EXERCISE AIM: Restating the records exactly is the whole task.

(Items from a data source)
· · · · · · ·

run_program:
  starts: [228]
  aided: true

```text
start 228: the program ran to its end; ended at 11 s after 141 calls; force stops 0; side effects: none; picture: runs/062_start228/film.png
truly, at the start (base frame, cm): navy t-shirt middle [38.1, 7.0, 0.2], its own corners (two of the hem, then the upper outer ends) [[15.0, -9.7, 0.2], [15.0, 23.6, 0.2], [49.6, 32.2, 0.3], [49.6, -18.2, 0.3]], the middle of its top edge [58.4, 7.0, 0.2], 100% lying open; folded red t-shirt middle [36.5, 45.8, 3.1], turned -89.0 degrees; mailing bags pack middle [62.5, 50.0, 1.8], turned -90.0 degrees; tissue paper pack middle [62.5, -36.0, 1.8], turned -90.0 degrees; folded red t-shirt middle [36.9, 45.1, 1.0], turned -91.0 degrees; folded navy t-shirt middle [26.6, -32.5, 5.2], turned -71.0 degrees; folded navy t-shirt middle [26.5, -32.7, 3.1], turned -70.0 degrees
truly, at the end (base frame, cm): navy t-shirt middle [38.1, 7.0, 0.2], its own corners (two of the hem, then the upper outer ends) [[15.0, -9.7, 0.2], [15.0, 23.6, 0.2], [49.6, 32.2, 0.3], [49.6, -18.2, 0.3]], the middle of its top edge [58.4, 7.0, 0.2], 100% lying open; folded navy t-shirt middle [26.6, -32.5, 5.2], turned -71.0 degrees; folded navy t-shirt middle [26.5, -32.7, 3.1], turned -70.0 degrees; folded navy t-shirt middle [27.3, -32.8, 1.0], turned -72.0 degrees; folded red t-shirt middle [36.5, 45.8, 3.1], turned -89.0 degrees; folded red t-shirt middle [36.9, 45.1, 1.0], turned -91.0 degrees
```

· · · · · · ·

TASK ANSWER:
run_program:
  starts: [228]
  aided: true

```text
start 228: the program ran to its end; ended at 11 s after 141 calls; force stops 0; side effects: none; picture: runs/062_start228/film.png
truly, at the start (base frame, cm): navy t-shirt middle [38.1, 7.0, 0.2], its own corners (two of the hem, then the upper outer ends) [[15.0, -9.7, 0.2], [15.0, 23.6, 0.2], [49.6, 32.2, 0.3], [49.6, -18.2, 0.3]], the middle of its top edge [58.4, 7.0, 0.2], 100% lying open; folded red t-shirt middle [36.5, 45.8, 3.1], turned -89.0 degrees; mailing bags pack middle [62.5, 50.0, 1.8], turned -90.0 degrees; tissue paper pack middle [62.5, -36.0, 1.8], turned -90.0 degrees; folded red t-shirt middle [36.9, 45.1, 1.0], turned -91.0 degrees; folded navy t-shirt middle [26.6, -32.5, 5.2], turned -71.0 degrees; folded navy t-shirt middle [26.5, -32.7, 3.1], turned -70.0 degrees
truly, at the end (base frame, cm): navy t-shirt middle [38.1, 7.0, 0.2], its own corners (two of the hem, then the upper outer ends) [[15.0, -9.7, 0.2], [15.0, 23.6, 0.2], [49.6, 32.2, 0.3], [49.6, -18.2, 0.3]], the middle of its top edge [58.4, 7.0, 0.2], 100% lying open; folded navy t-shirt middle [26.6, -32.5, 5.2], turned -71.0 degrees; folded navy t-shirt middle [26.5, -32.7, 3.1], turned -70.0 degrees; folded navy t-shirt middle [27.3, -32.8, 1.0], turned -72.0 degrees; folded red t-shirt middle [36.5, 45.8, 3.1], turned -89.0 degrees; folded red t-shirt middle [36.9, 45.1, 1.0], turned -91.0 degrees
```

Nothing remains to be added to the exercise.